En la vida real demasiadas personas quedan estancadas, más allá de su edad cronológica, en la “libertad primera”. Además, la consideran un derecho desprovisto de deberes, viven los límites como opresión y terminan por convertirse en transgresores. La madurez de una sociedad se puede medir por su actitud ante los transgresores y la transgresión. Cuando los celebra, cuando elige ídolos, referentes y líderes transgresores, se denuncia a sí misma como una sociedad-bebé, con un bajo índice de responsabilidad y poca capacidad para ejercer la verdadera libertad.

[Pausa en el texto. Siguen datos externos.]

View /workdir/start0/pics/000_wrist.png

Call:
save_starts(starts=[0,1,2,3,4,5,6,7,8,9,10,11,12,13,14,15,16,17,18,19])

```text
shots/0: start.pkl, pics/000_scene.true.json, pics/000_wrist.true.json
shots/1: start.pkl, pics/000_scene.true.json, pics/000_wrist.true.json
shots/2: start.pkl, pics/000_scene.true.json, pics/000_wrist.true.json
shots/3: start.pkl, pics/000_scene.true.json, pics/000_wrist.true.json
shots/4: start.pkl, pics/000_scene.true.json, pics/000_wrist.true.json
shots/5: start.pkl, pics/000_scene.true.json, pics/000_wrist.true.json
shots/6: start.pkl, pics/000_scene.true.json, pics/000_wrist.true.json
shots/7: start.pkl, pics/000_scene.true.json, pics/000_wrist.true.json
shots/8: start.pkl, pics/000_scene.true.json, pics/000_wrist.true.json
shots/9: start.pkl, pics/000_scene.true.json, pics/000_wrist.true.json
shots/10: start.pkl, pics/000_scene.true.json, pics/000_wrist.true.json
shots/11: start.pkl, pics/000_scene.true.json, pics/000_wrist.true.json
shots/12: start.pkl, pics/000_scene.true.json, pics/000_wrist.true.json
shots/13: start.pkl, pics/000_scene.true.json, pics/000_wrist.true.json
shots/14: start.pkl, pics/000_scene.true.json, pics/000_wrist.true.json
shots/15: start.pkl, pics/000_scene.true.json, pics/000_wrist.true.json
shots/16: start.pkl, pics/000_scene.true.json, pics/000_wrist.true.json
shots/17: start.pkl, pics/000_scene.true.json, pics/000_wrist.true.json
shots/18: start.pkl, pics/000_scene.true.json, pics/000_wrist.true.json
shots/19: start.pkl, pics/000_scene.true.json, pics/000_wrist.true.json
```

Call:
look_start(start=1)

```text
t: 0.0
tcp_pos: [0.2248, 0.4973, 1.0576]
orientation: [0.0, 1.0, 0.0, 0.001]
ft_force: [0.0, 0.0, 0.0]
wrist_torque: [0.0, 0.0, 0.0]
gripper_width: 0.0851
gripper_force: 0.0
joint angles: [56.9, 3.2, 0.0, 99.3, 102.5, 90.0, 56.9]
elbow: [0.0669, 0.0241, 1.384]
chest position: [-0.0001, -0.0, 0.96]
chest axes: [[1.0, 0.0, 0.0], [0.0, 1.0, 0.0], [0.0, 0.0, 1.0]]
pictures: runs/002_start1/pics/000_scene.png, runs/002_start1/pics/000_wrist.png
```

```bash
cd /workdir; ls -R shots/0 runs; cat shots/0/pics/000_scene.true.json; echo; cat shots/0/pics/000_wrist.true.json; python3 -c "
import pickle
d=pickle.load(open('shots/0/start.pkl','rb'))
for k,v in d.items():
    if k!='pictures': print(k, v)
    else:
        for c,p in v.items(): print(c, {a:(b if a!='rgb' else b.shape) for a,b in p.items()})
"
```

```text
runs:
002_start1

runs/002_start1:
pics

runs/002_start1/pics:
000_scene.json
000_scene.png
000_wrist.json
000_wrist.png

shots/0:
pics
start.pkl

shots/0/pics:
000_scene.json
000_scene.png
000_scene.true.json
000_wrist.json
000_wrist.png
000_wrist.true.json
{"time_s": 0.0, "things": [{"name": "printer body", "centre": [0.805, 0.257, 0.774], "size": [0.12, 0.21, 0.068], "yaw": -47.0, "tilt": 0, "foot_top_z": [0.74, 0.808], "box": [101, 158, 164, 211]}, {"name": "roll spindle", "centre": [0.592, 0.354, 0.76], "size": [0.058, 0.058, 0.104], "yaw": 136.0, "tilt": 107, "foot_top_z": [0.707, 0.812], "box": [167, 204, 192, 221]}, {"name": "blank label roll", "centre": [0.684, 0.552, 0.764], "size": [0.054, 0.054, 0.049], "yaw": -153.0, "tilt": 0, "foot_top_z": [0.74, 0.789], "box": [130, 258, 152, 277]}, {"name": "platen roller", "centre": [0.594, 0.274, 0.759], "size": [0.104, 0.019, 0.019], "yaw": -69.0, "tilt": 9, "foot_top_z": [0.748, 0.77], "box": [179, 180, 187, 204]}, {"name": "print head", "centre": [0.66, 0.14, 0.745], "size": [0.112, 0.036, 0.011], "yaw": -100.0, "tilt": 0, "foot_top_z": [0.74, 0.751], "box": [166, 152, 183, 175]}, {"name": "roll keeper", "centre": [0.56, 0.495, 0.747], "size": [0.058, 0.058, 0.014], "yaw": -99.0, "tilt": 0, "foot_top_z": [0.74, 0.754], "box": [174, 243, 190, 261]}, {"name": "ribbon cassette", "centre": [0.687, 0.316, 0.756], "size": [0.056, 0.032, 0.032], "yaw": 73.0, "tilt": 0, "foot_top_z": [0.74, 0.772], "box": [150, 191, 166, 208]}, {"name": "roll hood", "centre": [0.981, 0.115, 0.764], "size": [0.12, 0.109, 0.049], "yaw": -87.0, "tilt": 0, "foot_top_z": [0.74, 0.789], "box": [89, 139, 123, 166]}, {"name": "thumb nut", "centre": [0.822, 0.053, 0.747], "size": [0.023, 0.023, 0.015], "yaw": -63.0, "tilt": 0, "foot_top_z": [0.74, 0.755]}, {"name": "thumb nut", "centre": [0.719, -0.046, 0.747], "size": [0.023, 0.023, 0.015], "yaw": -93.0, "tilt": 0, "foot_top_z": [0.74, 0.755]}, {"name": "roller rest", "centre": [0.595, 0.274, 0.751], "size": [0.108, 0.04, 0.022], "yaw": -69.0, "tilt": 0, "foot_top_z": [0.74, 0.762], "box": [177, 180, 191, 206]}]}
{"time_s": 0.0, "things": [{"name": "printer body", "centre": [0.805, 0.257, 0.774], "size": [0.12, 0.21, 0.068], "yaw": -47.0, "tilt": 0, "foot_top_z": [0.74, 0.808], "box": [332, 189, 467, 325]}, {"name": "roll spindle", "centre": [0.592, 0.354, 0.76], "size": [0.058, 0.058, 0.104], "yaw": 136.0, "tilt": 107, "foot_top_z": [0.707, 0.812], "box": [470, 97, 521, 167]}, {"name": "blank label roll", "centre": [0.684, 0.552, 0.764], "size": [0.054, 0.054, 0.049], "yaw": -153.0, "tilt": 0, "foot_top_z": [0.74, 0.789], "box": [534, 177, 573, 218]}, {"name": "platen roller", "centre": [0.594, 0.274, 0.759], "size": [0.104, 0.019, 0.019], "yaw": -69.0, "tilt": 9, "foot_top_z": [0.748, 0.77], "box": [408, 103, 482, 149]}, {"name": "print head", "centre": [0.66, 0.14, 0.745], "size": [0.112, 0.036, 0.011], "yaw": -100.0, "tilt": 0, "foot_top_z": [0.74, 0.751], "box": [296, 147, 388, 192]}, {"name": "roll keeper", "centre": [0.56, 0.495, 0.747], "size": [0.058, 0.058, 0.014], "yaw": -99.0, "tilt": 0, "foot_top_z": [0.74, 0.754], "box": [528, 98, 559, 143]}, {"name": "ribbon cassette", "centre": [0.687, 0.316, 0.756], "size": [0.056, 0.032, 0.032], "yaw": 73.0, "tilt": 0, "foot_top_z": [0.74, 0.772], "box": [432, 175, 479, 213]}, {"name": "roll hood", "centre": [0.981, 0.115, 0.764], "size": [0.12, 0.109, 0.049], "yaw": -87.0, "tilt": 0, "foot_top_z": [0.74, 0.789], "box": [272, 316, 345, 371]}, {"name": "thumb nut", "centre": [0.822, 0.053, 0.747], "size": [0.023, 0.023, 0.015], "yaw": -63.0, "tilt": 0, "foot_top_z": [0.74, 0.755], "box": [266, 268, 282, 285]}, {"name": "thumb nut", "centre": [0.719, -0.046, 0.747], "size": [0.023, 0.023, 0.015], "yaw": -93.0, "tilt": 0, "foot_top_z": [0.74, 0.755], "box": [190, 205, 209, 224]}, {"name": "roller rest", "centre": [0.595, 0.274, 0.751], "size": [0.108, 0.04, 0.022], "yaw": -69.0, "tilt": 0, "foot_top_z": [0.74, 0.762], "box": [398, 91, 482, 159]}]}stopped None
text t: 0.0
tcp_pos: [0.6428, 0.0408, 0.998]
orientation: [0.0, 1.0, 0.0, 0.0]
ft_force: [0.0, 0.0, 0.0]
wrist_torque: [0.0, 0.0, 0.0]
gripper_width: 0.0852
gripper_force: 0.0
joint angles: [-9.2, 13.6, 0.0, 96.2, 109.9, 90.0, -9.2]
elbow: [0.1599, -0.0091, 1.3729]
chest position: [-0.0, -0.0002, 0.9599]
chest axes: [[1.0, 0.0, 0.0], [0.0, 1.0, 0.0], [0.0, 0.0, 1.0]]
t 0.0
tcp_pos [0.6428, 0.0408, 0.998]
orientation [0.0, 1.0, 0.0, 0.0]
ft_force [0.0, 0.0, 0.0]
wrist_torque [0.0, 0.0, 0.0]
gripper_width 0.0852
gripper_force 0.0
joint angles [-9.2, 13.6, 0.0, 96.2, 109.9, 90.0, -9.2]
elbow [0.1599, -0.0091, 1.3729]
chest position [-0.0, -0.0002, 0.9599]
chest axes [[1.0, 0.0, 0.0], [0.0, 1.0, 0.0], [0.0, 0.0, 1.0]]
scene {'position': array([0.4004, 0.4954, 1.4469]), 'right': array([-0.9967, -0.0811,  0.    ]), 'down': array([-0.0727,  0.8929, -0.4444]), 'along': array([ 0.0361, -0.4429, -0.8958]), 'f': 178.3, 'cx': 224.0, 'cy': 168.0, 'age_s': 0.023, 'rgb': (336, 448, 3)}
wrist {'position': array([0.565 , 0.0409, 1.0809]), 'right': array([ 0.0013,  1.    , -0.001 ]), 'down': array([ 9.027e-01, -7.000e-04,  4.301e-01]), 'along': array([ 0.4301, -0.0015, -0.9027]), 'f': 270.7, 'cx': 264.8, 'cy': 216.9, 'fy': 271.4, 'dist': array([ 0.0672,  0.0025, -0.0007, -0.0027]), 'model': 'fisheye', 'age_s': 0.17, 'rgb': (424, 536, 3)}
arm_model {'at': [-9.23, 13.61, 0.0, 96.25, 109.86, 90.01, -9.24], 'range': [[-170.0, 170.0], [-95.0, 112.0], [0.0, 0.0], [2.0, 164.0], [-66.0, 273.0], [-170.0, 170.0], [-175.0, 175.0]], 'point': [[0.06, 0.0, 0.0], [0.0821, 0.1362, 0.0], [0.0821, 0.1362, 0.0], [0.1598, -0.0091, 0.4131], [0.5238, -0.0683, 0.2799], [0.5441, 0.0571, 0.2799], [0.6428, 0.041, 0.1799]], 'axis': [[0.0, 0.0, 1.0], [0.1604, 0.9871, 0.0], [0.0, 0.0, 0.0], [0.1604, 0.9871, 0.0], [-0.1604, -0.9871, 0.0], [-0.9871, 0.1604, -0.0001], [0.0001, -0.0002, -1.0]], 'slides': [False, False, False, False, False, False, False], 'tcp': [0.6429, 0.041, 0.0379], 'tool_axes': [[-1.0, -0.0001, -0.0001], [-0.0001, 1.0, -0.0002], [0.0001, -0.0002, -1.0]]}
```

No está de más recordar en este punto que las sociedades no son abstracciones, sino que se componen de individuos y que es la suma y el tipo de conductas individuales la que da el tono de la conducta colectiva.

Lo cierto es que se puede ser libre aunque se esté encarcelado, y se puede carecer de obstáculos y frenos para los deseos e impulsos y no ser libre en el verdadero, profundo y maduro sentido de la palabra. Como bien decía Frankl, la vida nos plantea preguntas a cada paso. Lo hace a través de situaciones y circunstancias. Y nos exige respuestas. Esa exigencia pone a prueba nuestra libertad última, la libertad esencial. También nos conecta con otras dos formulaciones de la libertad. La libertad “de” y la libertad “para”. 

En el enfoque infantil y primitivo prevalece la idea de que liberarse es siempre evadir o sacarse de encima un límite, una restricción, una imposibilidad. Es la libertad “de”. El enfoque maduro va mucho más allá. Concibe la libertad como posibilidad de realización de proyectos, sueños y aspiraciones que no solo contribuirán a la realización y la trascendencia personal, sino que mejorarán el entorno en que existimos y dejarán una huella benéfica en otros. Es la libertad “para”. No se trata solo de liberarse “de”, sino fundamentalmente de liberarse “para”. Alguien que consiguió y ejerció maravillosamente esta última libertad, el Mahatma Gandhi, dijo alguna vez: “No se nos otorgará la libertad externa más que en la medida exacta en que hayamos sabido, en un momento determinado, desarrollar nuestra libertad interna”.

Las circunstancias parecen hoy propicias para que cada uno de nosotros ponga a prueba su idea de libertad y para que responda a lo que la vida nos está preguntando. ¿De qué queremos liberarnos? ¿Para qué? ¿Cómo estamos ejerciendo la libertad última?